“Lord, if it be thou…”

This week I read the account of the Savior walking on water to meeting Peter, and other disciples in their small ship.  There was a mass of thoughts that came to mind.  As I reflected on them, I came to the conclusion that there is much to be learned from this account.  I’ll share a few.

  • We learn that Christ ‘bid’ or directed the disciples to the ship and subsequent waters.  The account tells us that the ship was in the middle of the sea when it was “tossed with waves: for the wind was contrary.”  Putting myself in the place of the disciples  I would be pretty nervous about the situation, Peter obviously was as well.  In the midst of it all, they see a man walking on the sea.  I’m confident in saying that prior to this point, I highly doubt any of the men had ever seen a man walking on the sea.  The men are scared, thinking that it’s a spirit.  Christ calls to them, admonishing them to “be of good cheer.”  Peter’s reply is surprising to me, he calls out to the spirit and says “Lord, if it be thou, bid me come unto thee on the water.”   I still can’t get over it.  In the midst of that situation, such a request is pretty bold.  Yet the Savior granted it.  I thought of Korihor in Alma 30, he tells Alma (and God) that he won’t believe unless he’s shown a sign.  These two stories, at face value, are the same.  Both didn’t know, and wouldn’t believe until shown a sign.  However, the underlying feelings between these two men are fundamentally different.  Korihor made it pretty clear that he didn’t believe, and that perhaps he didn’t want to believe.  I think that based on Peter’s history and his demeanor, we can assume Peter wanted to believe.  He called on the Savior to help him solidify his testimony of him; that he is the Deliverer, the Life, the Light, the Love.

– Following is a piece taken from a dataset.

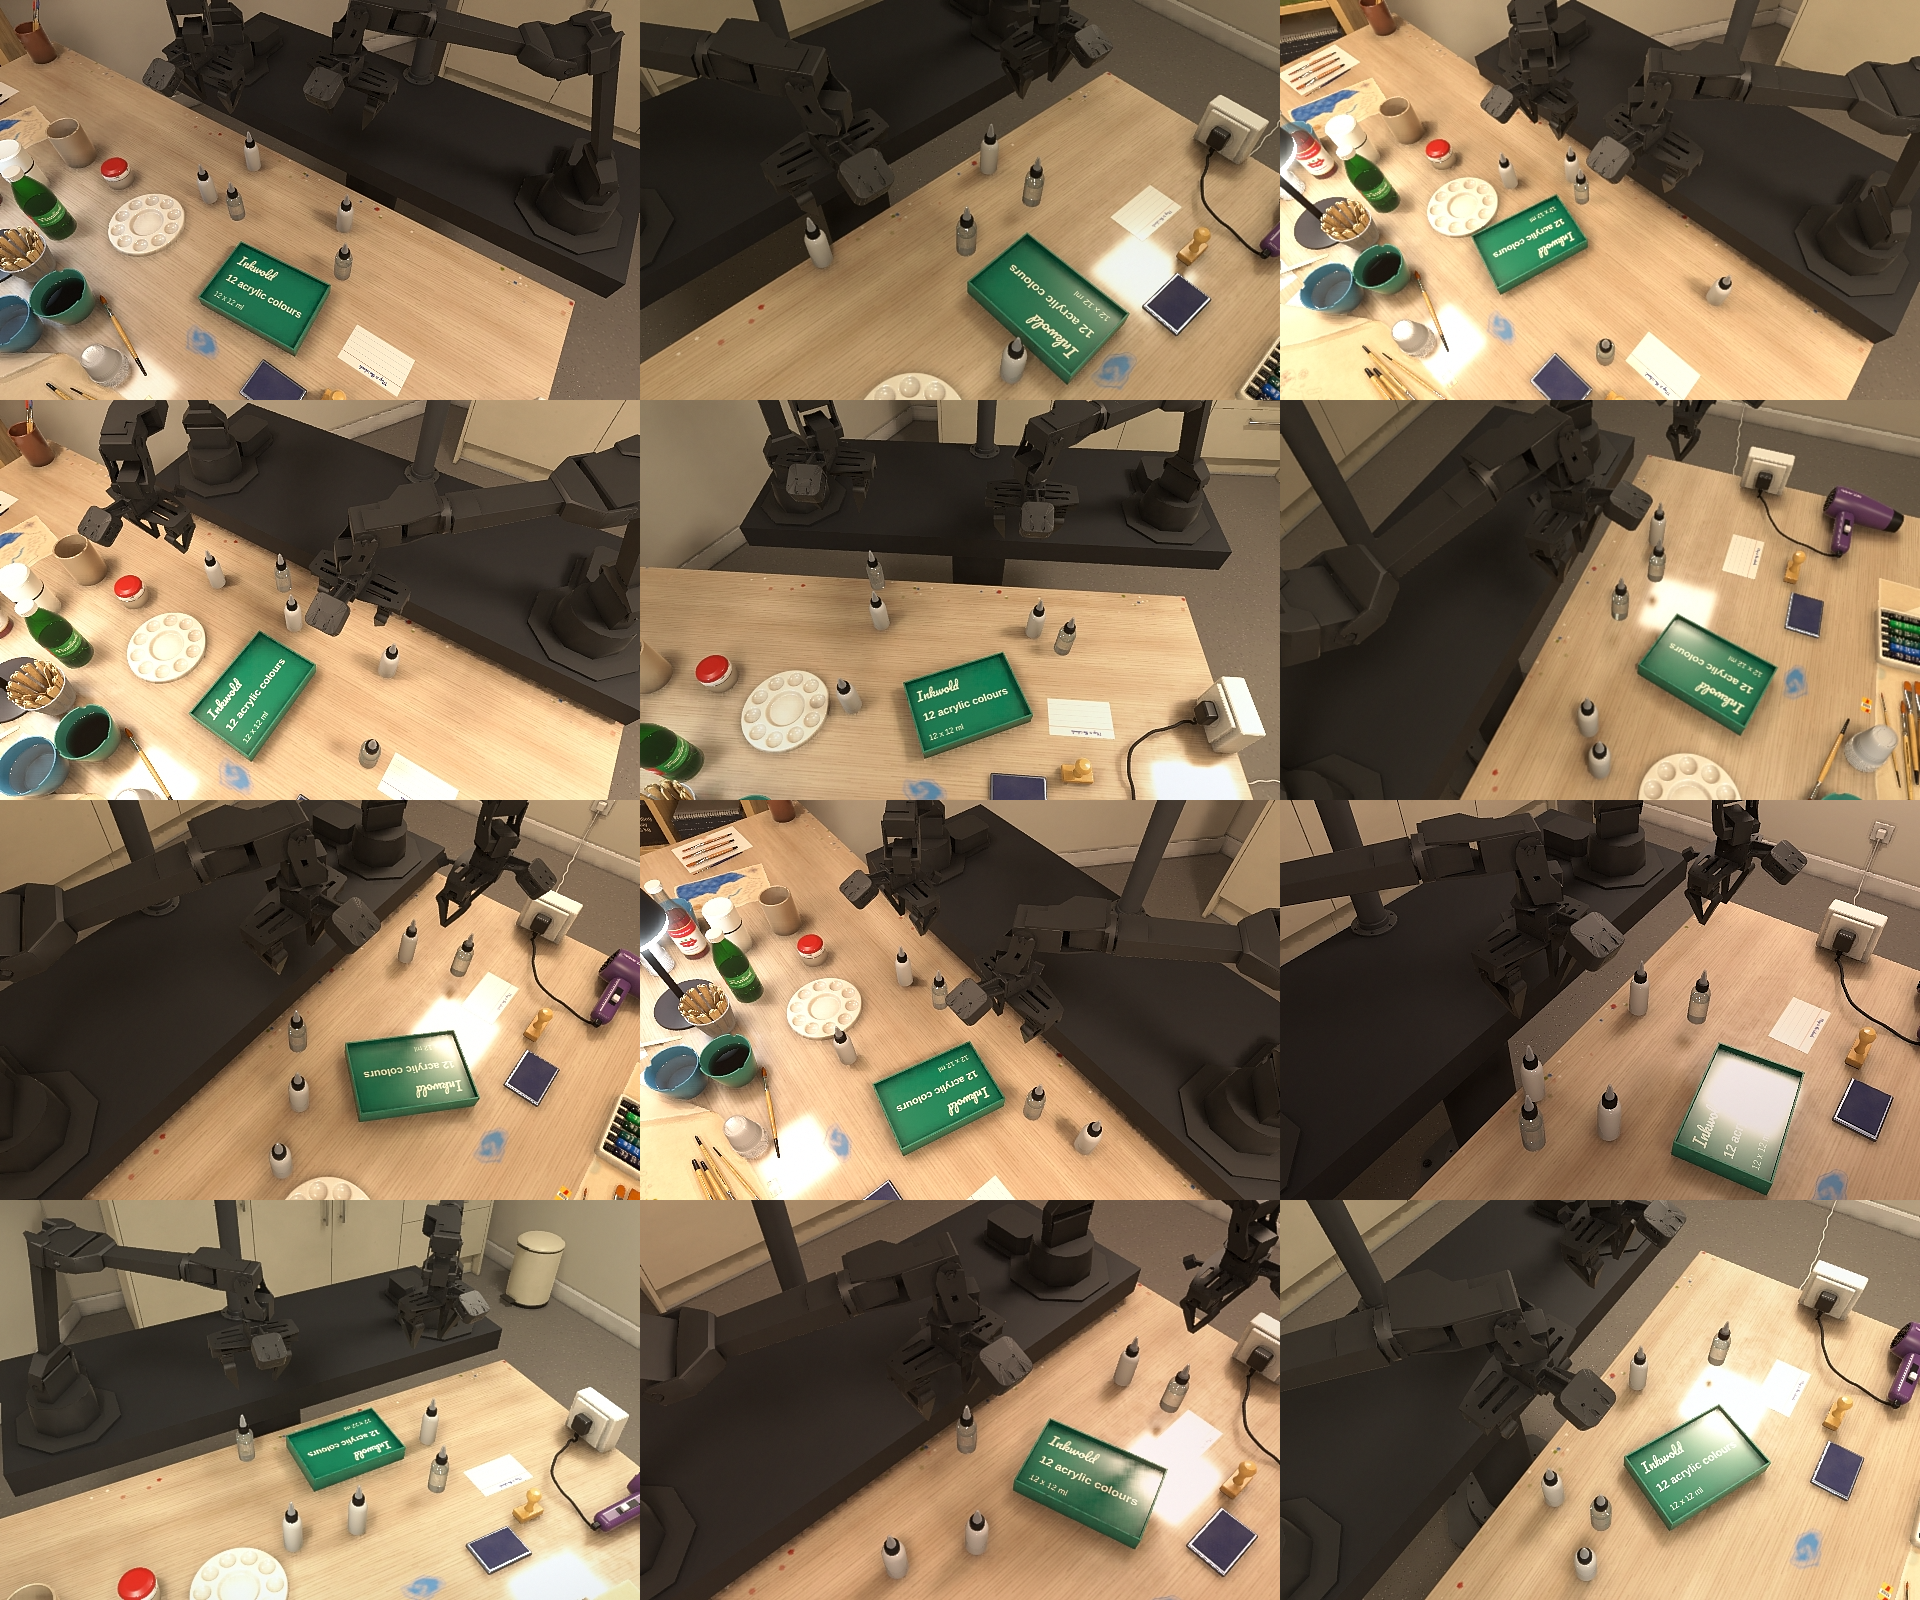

  • Peter, responds to the Savior by stepping out of the boat.  He takes a few steps, and takes a moment to look around.  He is alarmed by the boisterous winds and begins to sink.  What can we learn from this?   Keep our eye on the prize, in Peters case it was the Savior, in ours it is the Savior’s sacrifice.  Christ calls to Peter and admonishes him to have faith, and remove doubt.
  • “And if your eye be single to my glory, your whole bodies shall be filled with light, and there shall be no darkness in you; and that body which is filled with light comprehendeth all things.” D&C 88:67.  Along those lines, we can see that if we keep our eye single to the glory of God, and not let the distractions in life catch our attention, we, as the scripture says, will be filled with light.  The darkness will leave us.  We will comprehend all things.  What an amazing gift!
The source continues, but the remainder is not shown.